The City of Subiaco’s liquor licensing policy, which has been endorsed by the council, also states it will not approve small bar licenses where there are more than two other licensed premises within 100 metres that cater for more than 40 people. It also bans the consumption of alcohol in alfresco areas of small bar venues.

A spokeswoman for the City of Subiaco said its policy allowed for a diverse range of drinking venues but took into account “the existing situation in Subiaco.

“The policy seeks to avoid concentration of such activities so that licensed premises in the city are compatible with and contribute to an integrated, vital and positive community,” she said.

Professor Nieuwenhuysen, whose 1986 report on Victoria’s liquor licensing regime formed the basis of a massive overhaul of the state’s laws, said developing a strong bar culture needed the support of local governments and liquor licensing authorities, as well as hospitality operators.
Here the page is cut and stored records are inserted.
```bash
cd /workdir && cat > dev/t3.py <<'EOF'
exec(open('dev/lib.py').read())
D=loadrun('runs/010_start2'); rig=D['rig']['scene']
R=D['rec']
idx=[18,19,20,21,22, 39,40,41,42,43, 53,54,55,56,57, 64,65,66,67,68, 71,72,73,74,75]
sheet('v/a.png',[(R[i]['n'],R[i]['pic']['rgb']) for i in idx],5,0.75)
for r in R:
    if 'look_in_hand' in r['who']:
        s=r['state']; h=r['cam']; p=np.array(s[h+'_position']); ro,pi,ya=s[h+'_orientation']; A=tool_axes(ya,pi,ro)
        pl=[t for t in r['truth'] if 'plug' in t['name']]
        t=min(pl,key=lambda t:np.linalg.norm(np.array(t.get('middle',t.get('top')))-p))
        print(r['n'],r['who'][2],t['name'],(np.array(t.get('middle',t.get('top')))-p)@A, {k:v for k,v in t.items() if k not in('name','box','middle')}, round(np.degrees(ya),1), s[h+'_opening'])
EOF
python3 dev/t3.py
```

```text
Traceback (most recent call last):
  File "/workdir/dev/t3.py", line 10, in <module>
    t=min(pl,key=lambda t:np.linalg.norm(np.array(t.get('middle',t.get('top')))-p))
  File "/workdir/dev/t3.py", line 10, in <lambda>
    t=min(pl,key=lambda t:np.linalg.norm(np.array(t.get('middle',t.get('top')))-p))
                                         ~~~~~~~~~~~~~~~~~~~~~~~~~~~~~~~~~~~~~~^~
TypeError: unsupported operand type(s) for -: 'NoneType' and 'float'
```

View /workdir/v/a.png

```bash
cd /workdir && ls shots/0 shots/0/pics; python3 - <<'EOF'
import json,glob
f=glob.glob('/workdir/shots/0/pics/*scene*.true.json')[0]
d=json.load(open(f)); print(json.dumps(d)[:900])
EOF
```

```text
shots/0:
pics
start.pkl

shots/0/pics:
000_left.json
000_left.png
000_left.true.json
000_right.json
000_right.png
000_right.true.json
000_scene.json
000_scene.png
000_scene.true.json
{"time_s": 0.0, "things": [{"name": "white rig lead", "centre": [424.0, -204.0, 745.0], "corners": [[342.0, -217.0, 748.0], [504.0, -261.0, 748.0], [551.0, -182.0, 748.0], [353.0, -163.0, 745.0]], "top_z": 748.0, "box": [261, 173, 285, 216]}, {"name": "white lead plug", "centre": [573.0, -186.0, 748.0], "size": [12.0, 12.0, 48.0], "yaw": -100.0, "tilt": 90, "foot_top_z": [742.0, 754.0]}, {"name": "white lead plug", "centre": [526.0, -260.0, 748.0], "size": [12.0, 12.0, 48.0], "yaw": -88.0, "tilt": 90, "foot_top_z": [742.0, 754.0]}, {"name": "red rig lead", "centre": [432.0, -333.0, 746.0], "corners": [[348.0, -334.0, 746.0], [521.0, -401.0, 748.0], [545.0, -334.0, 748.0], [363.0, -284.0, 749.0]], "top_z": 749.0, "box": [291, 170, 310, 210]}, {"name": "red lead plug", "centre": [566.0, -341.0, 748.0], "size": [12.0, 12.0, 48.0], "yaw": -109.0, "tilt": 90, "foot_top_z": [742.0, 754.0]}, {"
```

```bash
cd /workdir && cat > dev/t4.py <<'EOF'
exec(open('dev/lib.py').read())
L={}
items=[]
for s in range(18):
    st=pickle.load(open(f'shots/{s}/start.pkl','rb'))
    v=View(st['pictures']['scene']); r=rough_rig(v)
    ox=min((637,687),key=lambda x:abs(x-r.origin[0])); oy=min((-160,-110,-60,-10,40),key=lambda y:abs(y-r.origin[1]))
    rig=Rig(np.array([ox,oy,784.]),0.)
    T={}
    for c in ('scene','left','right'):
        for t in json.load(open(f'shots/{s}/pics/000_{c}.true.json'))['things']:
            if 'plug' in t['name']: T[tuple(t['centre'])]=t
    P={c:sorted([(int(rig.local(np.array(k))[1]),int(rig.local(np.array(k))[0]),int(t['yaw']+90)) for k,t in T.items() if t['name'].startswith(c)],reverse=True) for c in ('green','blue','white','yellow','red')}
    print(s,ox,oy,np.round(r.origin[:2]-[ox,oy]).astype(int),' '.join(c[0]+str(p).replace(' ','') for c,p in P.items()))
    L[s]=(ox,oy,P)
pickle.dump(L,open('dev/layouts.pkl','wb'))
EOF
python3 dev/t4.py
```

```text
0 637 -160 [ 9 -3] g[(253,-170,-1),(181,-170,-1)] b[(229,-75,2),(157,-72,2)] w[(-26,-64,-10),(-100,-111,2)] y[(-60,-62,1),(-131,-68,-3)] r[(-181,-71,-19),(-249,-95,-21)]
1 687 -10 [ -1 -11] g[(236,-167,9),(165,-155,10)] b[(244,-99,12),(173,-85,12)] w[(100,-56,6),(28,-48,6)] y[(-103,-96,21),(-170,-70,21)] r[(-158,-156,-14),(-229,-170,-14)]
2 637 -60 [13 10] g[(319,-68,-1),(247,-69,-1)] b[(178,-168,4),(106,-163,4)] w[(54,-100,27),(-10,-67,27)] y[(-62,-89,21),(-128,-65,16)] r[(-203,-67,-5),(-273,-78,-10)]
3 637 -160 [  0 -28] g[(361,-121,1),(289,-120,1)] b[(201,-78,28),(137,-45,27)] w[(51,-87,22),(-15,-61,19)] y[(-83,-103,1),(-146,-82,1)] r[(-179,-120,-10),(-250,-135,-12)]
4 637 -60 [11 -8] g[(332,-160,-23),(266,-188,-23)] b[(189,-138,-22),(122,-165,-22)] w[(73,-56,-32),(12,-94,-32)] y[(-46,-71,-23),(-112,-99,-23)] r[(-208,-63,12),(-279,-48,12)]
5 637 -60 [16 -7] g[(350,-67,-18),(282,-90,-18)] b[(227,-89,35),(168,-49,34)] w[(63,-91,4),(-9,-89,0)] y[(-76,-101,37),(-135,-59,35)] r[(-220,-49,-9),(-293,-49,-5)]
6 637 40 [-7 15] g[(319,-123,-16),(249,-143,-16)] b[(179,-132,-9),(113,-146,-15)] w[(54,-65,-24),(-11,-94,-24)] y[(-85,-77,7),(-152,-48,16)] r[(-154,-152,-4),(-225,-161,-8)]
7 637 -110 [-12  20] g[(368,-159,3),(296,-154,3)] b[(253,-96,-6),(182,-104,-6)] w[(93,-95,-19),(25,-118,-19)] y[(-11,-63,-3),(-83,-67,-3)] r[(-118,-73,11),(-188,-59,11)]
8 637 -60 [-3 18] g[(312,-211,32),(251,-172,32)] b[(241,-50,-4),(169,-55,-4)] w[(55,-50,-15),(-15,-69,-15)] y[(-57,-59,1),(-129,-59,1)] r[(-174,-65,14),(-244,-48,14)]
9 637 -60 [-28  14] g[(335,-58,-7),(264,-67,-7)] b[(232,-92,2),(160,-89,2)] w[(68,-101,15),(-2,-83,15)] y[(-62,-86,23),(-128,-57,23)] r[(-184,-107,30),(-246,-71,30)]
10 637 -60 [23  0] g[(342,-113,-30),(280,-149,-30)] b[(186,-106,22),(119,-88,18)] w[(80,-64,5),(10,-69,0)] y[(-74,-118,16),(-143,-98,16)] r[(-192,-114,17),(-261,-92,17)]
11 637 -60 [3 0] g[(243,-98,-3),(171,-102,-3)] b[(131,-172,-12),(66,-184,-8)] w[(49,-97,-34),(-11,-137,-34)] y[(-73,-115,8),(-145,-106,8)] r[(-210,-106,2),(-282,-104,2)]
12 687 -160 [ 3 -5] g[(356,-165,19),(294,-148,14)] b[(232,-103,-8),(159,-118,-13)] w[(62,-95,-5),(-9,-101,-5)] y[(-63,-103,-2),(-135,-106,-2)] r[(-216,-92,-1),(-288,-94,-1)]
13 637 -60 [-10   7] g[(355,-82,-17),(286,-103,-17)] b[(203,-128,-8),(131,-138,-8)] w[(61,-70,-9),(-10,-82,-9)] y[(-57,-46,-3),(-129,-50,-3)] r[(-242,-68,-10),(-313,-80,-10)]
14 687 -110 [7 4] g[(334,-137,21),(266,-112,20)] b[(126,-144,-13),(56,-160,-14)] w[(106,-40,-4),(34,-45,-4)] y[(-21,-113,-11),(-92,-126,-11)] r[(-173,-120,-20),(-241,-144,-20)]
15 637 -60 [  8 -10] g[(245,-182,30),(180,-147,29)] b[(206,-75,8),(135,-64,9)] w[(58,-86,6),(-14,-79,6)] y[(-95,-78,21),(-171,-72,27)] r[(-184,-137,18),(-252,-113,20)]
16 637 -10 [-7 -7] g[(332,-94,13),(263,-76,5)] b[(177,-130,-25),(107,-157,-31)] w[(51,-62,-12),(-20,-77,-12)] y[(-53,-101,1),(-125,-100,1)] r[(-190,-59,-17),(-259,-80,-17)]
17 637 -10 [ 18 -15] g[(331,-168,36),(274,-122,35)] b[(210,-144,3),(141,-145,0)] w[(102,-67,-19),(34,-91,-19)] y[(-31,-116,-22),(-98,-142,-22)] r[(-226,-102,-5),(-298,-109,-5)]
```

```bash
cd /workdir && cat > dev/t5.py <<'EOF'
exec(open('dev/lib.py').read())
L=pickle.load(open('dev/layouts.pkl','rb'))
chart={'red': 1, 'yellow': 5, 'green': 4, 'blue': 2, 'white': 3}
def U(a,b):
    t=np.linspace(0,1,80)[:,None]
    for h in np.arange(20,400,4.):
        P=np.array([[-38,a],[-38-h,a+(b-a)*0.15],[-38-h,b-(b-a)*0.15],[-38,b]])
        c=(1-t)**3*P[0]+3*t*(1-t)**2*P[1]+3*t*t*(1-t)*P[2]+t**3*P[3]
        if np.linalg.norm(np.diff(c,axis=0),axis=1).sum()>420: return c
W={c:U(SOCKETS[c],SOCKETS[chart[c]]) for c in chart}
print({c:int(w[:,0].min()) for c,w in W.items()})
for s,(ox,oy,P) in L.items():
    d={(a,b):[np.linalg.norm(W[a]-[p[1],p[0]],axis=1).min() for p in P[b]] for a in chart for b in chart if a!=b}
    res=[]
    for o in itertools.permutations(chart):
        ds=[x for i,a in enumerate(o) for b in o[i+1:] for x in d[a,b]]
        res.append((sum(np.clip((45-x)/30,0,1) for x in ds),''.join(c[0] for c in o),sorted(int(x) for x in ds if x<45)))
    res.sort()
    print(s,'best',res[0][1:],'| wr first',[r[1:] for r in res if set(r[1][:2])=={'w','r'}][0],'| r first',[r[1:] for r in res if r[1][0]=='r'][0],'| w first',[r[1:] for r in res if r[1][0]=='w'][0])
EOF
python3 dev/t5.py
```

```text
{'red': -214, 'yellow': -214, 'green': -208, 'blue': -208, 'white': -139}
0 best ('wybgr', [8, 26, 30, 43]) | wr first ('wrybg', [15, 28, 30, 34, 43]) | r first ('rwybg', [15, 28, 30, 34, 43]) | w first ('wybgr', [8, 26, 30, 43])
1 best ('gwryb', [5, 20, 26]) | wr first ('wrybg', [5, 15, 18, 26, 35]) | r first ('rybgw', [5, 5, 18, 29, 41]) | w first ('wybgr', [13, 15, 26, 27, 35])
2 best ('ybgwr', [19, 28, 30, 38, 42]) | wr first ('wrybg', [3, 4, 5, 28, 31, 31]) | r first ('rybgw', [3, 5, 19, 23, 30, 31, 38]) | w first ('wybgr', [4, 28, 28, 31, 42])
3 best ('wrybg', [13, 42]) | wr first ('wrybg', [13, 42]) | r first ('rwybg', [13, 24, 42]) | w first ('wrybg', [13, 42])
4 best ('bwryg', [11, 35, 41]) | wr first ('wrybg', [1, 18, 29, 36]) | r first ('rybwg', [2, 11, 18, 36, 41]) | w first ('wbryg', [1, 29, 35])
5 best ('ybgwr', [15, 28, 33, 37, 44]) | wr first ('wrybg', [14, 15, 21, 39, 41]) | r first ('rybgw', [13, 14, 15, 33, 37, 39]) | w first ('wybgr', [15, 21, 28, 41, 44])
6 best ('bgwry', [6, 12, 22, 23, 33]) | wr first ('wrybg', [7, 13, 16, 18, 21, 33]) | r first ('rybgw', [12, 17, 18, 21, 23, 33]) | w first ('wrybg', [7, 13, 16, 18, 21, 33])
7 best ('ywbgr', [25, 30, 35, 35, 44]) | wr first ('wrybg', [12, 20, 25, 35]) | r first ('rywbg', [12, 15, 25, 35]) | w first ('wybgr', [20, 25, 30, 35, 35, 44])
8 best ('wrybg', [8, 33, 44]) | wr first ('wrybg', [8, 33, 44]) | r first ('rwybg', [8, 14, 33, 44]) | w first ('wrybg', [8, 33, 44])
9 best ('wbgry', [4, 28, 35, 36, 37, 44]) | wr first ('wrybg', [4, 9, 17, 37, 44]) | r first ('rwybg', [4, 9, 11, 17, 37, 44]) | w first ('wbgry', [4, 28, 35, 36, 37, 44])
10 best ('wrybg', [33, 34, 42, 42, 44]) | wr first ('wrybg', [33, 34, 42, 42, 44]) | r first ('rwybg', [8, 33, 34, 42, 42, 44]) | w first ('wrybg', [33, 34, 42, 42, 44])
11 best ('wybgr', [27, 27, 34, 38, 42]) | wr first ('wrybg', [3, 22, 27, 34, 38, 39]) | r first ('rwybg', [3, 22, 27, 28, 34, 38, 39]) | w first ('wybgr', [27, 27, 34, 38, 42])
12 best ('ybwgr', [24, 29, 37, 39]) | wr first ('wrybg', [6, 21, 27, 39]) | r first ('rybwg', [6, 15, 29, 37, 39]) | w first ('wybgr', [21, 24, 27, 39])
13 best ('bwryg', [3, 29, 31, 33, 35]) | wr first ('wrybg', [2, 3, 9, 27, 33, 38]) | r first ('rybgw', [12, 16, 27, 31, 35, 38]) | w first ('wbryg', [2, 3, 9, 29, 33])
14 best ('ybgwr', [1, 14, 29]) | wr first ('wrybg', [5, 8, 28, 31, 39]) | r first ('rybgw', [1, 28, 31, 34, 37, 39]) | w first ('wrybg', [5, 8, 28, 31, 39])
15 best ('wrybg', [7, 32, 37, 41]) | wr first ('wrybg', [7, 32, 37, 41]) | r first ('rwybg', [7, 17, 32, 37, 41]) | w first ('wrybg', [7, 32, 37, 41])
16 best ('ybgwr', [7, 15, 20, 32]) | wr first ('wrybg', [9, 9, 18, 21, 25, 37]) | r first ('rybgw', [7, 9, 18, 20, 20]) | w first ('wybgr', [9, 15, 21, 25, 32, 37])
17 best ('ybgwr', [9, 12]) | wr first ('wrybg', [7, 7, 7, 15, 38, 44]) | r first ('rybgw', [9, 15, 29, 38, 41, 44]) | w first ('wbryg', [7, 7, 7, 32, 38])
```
“It is about giving business the freedom to experiment under reasonable planning laws and it depends on the goodwill of the council and liberalised liquor laws,” he said.

There has been a proliferation of liquor licenses in Melbourne – from about 3,000 to 17,000 – in the space of 20 years.

But Professor Nieuwenhuysen said alcohol consumption per capita had not increased.

He said most alcohol-related problems occurring in Melbourne actually stemmed from larger venues and nightclubs catering to more than 1,000 people.

A month after Western Australia’s new liquor laws were introduced, the City of Perth amended its policies to promote small bars and cafes wanting to serve patrons wine without also serving a meal.